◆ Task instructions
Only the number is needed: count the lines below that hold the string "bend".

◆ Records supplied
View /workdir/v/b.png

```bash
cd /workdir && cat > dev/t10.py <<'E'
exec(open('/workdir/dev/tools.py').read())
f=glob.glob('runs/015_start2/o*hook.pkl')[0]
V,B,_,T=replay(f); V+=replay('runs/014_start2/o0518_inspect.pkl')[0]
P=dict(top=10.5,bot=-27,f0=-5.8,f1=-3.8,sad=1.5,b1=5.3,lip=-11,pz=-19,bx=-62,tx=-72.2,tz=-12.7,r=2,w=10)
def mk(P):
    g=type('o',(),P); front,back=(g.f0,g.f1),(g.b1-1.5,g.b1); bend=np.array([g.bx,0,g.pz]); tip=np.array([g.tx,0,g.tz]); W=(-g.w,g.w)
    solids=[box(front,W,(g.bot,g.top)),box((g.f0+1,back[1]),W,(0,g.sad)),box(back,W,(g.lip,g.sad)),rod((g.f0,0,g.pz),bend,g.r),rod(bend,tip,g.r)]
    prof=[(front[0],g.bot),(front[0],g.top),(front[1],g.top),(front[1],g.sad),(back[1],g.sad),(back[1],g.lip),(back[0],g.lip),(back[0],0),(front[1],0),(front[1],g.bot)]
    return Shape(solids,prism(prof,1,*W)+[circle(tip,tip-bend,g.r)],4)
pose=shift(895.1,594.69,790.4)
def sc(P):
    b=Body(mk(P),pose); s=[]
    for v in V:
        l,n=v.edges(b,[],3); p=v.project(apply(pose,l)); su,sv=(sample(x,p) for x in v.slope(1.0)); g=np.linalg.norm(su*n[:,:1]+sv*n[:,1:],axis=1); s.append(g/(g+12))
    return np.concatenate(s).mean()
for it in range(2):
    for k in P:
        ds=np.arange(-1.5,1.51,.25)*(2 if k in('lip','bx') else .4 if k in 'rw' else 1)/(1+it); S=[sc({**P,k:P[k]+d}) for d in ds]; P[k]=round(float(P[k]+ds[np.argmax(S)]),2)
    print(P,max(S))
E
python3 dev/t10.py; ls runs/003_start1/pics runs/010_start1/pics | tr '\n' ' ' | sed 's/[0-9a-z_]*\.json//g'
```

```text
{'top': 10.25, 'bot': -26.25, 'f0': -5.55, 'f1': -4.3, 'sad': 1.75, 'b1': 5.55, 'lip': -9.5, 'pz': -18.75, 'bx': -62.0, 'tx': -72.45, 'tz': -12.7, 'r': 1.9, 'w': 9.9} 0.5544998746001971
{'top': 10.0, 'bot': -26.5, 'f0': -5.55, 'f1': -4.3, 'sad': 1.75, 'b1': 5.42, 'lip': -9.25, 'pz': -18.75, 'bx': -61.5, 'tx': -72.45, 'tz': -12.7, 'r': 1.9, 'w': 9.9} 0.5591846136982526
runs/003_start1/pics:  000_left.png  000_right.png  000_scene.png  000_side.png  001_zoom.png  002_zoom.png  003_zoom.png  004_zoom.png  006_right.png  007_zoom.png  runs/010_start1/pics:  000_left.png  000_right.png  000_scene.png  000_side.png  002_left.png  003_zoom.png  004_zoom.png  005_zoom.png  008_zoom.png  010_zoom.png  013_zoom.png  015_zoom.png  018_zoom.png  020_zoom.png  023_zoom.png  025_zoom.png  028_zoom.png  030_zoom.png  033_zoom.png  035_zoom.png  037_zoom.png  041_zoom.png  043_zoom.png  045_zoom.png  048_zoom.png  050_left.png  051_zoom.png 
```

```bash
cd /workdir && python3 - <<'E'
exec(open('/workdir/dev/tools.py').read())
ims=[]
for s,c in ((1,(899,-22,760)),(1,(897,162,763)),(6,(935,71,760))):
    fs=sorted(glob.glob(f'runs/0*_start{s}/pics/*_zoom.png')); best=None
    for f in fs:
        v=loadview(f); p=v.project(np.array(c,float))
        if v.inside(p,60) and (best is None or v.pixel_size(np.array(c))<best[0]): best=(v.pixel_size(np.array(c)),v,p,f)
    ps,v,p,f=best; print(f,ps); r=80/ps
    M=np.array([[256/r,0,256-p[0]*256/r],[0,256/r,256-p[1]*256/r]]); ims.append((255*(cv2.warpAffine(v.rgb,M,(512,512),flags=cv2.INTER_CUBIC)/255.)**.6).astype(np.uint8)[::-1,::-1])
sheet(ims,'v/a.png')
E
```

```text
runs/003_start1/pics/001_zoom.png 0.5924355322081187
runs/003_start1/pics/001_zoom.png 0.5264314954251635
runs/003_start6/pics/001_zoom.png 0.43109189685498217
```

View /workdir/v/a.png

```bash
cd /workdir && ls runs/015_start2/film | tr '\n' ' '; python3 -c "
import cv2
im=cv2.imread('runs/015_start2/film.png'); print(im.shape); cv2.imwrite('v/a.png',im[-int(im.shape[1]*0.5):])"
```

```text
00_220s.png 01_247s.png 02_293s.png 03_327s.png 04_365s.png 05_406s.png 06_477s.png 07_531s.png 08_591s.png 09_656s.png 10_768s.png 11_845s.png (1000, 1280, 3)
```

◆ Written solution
3